2.12 What would be the new mean and variance had we winsorized the score of 100 to three standard deviations above the mean rather than to four?

The new mean would be 7.945 and the new variance would be 177.25.

If you had a sample of four scores and the first three scores were 1, 2, and 3, how big would the fourth score need to be for it to be identified as an outlier? What does this problem teach us? Good luck! You will not find a number large enough to be considered an outlier. Remember, all four scores need to be used to calculate the mean and standard deviation. This points out the problem of attempting to identify outliers when the sample size is small. This and related problems, as well as possible solutions, will be addressed in detail in Part II of the book.


2.14 Challenge Question:

Would changing the numbers that label the categories in the above education-level example to 1, 3, 5, 7, and 9 change the median and IQV? If you think the change will alter the median and IQV, why and how?
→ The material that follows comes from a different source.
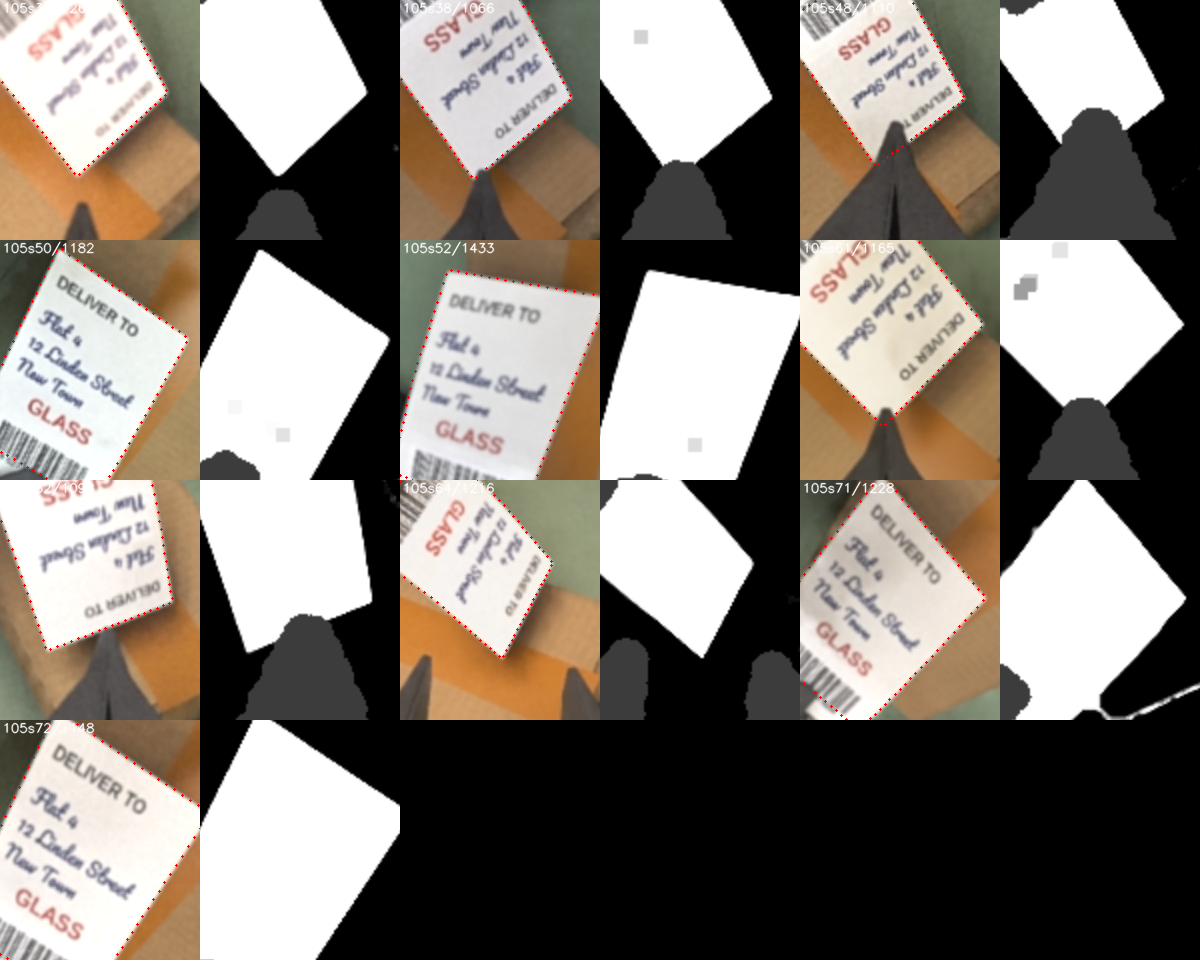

If you think the change will make no difference, why not?

No, it will not. The numbers on the categories are only names. The proportion of observations in the categories is the important issue, not the number used to name the category.

2.15 Challenge Question:

How does sample size affect the extent of bias when n rather than (n − 1) is used in the denominator of the variance formula?

The smaller the sample size, the greater the average bias in the estimate using only n in the denominator. As n increases, the amount of correction offered by using (n − 1) is reduced. When n equals 2, (n − 1) provide a 50% correction. When n equals 100, (n − 1) provides only a 1% correction.